People will no longer have to fight to get the code to import into an IDE
(i.e. IntelliJ), compile and successfully run tests.
I've just got a new laptop and it took me too long to get JMeter just to
import and compile in IntelliJ, there were at least 5 different,
non-standard steps to get it to work.
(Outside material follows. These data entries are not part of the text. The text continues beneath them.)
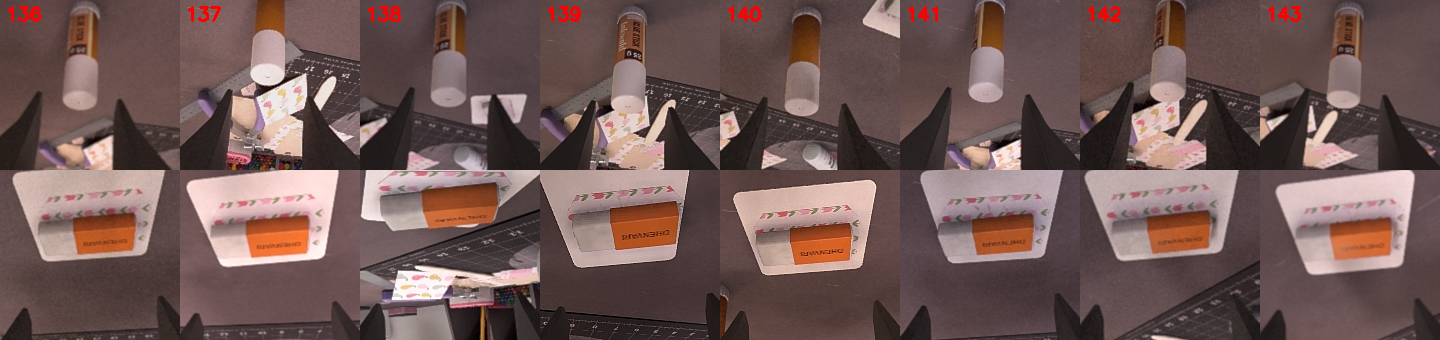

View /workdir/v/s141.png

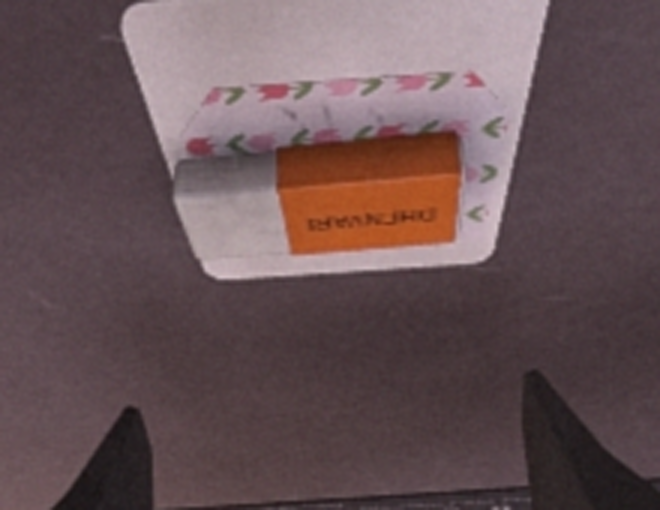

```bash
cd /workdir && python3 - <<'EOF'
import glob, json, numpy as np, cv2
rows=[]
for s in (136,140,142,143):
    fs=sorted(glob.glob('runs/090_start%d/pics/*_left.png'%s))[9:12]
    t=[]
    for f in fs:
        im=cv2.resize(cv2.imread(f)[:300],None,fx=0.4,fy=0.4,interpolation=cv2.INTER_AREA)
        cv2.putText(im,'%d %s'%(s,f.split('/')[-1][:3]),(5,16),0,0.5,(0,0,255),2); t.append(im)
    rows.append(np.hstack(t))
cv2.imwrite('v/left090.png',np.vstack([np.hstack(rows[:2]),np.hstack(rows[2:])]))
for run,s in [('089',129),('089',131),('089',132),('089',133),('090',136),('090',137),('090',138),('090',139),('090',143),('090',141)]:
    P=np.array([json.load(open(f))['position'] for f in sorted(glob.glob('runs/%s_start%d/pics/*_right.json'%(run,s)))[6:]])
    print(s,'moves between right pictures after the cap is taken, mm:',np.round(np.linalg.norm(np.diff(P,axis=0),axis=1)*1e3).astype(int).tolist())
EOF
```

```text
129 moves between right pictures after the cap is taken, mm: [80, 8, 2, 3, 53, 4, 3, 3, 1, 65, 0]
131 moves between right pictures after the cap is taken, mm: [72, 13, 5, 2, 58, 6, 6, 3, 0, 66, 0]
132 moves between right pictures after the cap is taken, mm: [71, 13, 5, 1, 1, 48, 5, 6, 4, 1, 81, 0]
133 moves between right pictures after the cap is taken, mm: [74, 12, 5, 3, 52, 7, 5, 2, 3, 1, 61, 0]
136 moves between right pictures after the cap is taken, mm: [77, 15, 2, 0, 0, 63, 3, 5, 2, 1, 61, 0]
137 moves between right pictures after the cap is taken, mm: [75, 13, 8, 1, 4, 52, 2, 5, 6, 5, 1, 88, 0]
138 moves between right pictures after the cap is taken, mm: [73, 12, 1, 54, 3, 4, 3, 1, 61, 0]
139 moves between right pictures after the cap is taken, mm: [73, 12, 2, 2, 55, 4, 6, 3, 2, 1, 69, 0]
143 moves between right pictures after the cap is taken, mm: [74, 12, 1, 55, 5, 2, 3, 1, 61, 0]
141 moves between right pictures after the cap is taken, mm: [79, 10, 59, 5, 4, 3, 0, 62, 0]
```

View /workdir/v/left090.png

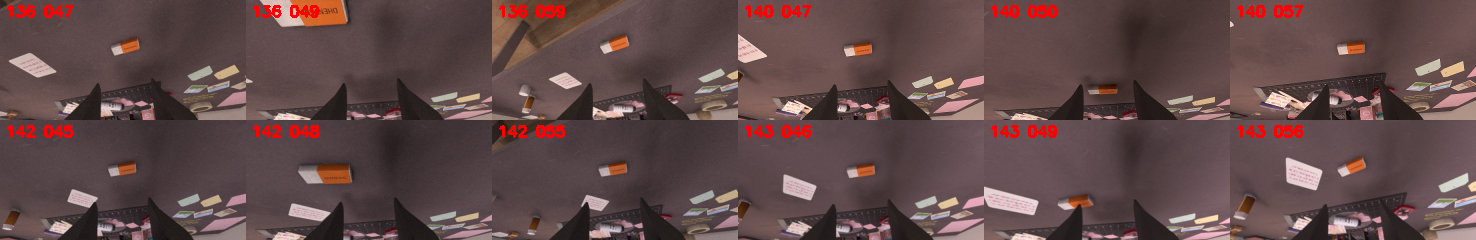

One of them was manually including
JavaFx as it's no longer part of OpenJDK and not download as part of ant
download_jars.

The other benefit is that it should improve the speed at which we can
build, test and therefore make changes.

I think, regardless if we move to Gradle, that a few people with a good
knowledge of ant and our current build.xml should make it easier to
understand and optimise it:
1. comment anything which might not be obvious to someone new to ant and
2. remove (or simplify) anything which is no longer required

We could switch JMeter to Gradle right now by using
https://docs.gradle.org/current/userguide/ant.html
e.g. using a build.gradle file with

ant.importBuild("build.xml")
ant.lifecycleLogLevel = AntBuilder.AntMessagePriority.INFO

Then start to move the actions into the Gradle file, although it seems
things are too interconnected for this to be an easy job.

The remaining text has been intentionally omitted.